— Да, утверждаю. Так.
— А он утверждает, что это фальшь, лакировка, приспособленчество. Истина–то где же? Кто нас рассудит? Чье утверждение вернее?
— Думаю, что мое. Потому что за него большинство зрителей. Есть же отзывы посетителей выставки. Вы не огорчайтесь по поводу этой статьи. Работайте, доказывайте свое новыми работами. Новое всегда нелегко пробивать в жизни. Слышали, что товарищи говорили про этот спектакль? С боем шел. Так?
— Так, — подтвердил Яков Тимофеевич. — И кто бой–то нам давал? Все тот же вышеупомянутый товарищ Томашук, наш режиссер, который, кстати, и на спектакль сегодня не пришел. Он знаете что говорил? Он говорил: показывать будете пустому залу.
— Вот видите? — сказал Горбачев Виталию. — И это его предсказание не оправдалось. Неважный он ценитель искусства. Кстати, товарищ редактор! — Горбачев обратился к Бусырину. — А стоило бы поддержать театр, дать статью о спектакле.
— А мы это планируем, Иван Яковлевич. Сам буду писать.
Поговорили еще, доели зеленые мандарины, стали расходиться.
Гуляев шел по улице один. Слегка морозило, падал редкий снежок. На душе было празднично, как всегда бывает у человека, сделавшего что–то хорошее, значительное, нужное людям. Только где–то очень далеко, в глубине сознания шевелилось крохотное зернышко непонятного беспокойства. Он вновь переживал весь ход спектакля, повторял про себя отдельные реплики, еще и еще выверяя, так ли он их произнес; слышал аплодисменты, чувствовал на щеках поцелуи; рука хранила ощущение крепких радостных пожатий; все было чудесно, но беспокойство возьмет да и шевельнется, возьмет да и напомнит о себе.

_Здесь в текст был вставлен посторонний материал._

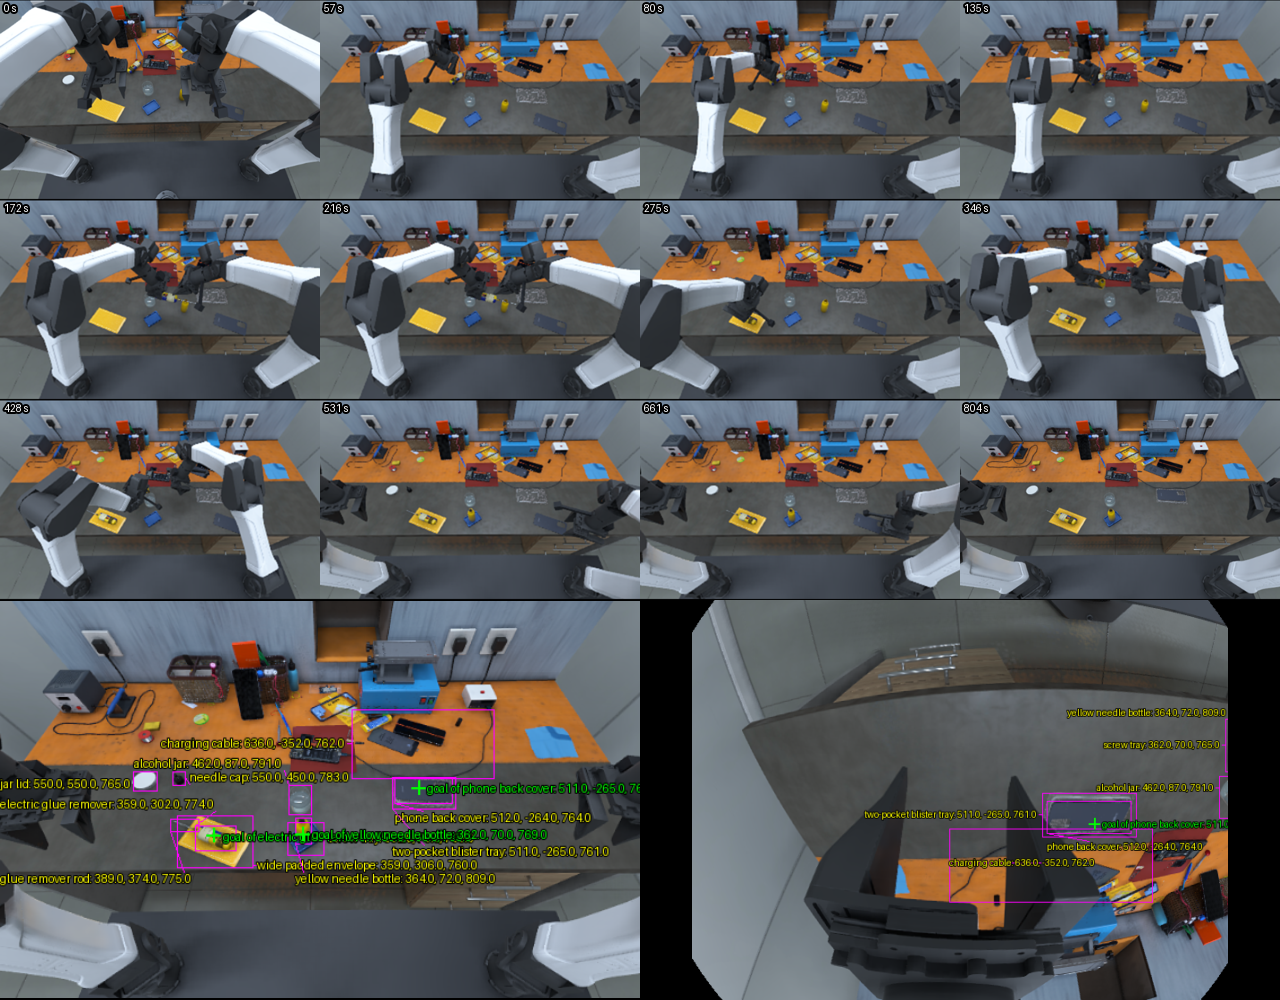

Что такое? В чем дело? Гуляев остановился, даже потрогал лоб рукой. Потерял что–нибудь, или забыл, или еще что? И вдруг он понял. Зоя Петровна! Да, да, Зоя Петровна. Что это за нелепая история? Что за самодур Чибисов! Он вспомнил, как провожал Зою Петровну до дому, как расспрашивала она, есть ли хорошие люди на свете. Уж один этот вопрос чего стоит! Значит, не сладко жилось человеку на свете, если человек стал задумываться — а есть ли вообще хорошие люди? Значит, сколько же обманывали этого человека, сколько он натерпелся от людей!
Гуляев был готов тут же свернуть со своего пути и отправиться дорогой, которая вела к дому Зои Петровны. Его бы не остановило то, что часы показывали около трех ночи. Тому, кто приходит с дружеским, искренним сочувствием, несправедливо обиженный человек рад всегда, в любое время суток. Остановила мысль об Орлеанцеве, который, кажется, играл весьма серьезную роль в жизни Зои Петровны. Какой многорукий он, этот товарищ! И здесь он тут как тут. И чудесного Платона Тимофеевича выжил из цеха, и жене Виталия успел какую–то свинью подложить…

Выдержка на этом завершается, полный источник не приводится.